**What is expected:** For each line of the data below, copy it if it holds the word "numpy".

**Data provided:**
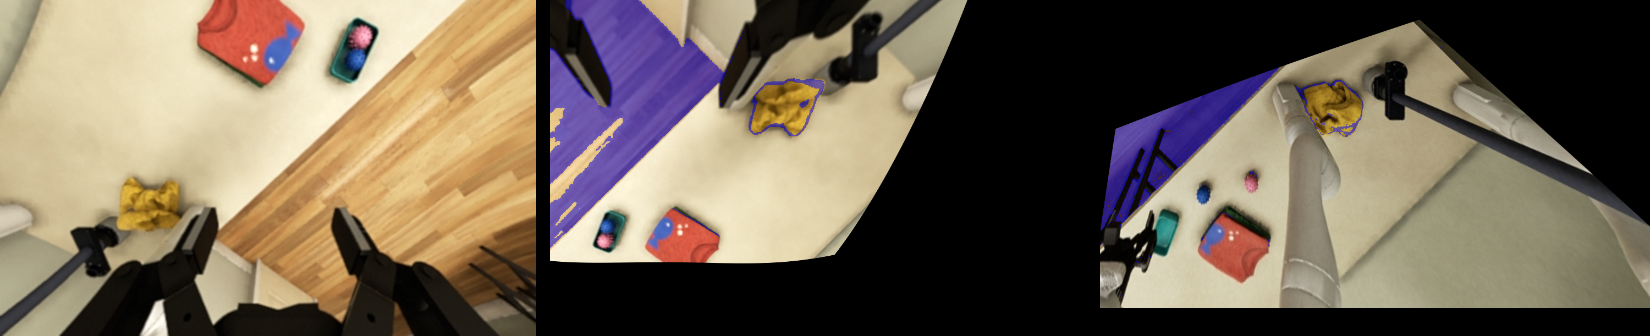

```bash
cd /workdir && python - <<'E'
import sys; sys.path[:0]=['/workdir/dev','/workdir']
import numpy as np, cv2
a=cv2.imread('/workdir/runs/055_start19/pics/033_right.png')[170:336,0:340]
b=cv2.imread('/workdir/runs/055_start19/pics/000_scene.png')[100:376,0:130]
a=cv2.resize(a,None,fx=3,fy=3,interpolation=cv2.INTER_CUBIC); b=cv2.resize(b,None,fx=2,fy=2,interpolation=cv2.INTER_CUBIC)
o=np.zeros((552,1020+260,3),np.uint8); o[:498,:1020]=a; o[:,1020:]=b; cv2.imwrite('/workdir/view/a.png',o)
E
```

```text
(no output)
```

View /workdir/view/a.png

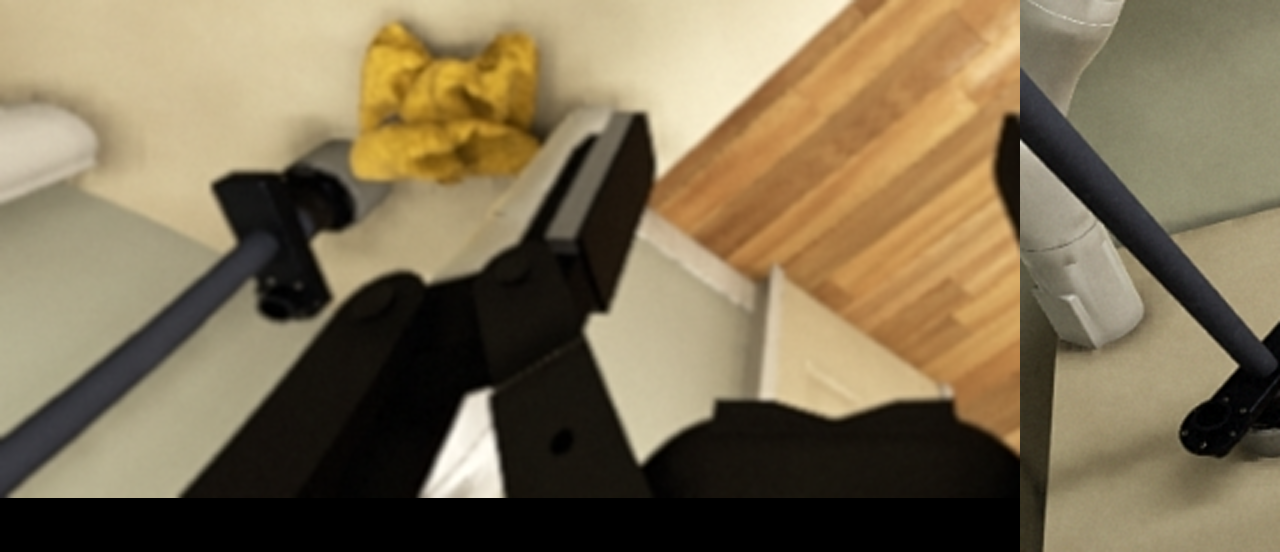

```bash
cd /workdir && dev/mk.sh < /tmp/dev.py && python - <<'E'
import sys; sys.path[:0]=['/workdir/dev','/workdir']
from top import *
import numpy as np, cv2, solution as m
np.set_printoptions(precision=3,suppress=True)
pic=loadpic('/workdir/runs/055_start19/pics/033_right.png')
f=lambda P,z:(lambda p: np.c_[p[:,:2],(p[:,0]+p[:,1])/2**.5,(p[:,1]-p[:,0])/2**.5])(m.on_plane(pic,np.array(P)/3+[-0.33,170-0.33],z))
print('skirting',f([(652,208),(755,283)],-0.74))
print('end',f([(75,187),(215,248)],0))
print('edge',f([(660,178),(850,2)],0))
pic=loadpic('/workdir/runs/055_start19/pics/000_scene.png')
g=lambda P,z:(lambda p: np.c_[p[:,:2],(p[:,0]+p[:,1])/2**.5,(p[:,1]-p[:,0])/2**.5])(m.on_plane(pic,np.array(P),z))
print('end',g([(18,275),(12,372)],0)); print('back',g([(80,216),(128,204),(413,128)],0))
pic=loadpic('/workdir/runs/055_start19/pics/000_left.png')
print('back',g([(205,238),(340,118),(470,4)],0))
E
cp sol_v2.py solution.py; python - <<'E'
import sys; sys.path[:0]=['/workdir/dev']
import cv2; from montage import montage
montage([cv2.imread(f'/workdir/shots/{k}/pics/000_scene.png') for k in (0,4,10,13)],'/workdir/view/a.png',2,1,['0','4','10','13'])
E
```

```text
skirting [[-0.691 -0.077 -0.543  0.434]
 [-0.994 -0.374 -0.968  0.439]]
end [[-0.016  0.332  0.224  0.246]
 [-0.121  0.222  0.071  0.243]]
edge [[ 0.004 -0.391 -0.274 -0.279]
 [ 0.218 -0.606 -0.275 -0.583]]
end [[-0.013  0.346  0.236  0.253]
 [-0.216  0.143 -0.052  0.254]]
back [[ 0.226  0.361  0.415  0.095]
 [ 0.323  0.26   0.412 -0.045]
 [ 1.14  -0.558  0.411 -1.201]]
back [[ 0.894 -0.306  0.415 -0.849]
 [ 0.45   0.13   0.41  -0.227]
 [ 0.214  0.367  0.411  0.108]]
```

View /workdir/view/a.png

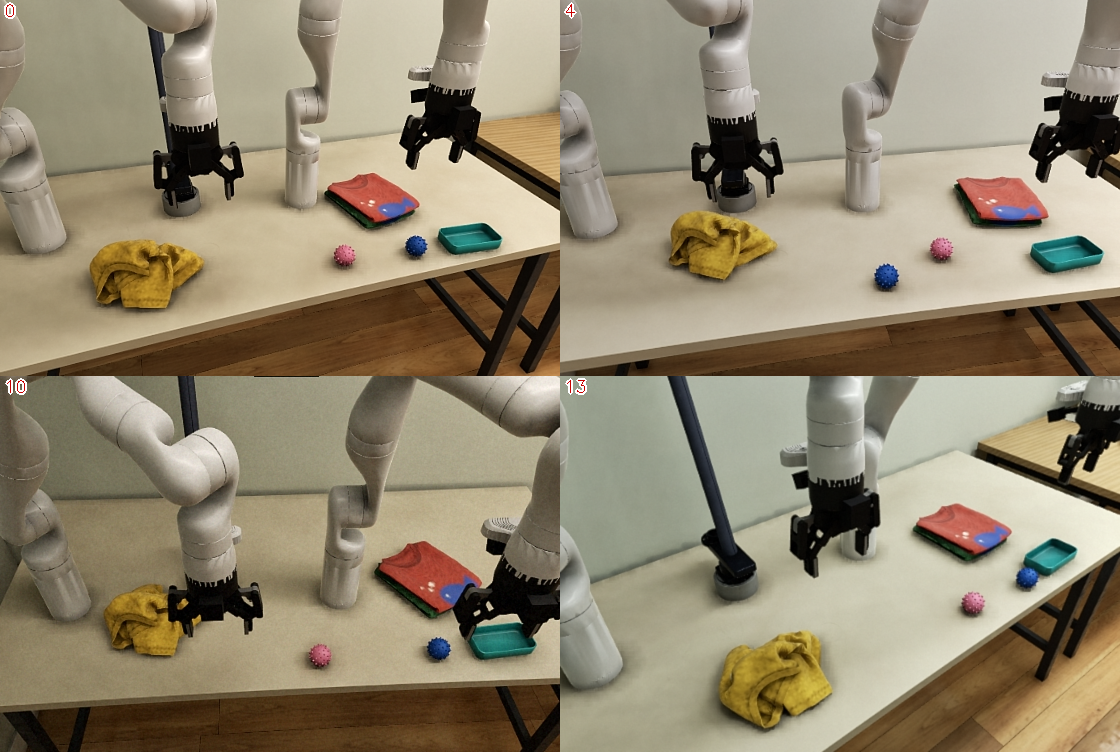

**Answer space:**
import numpy as np, cv2
import numpy as np, cv2, solution as m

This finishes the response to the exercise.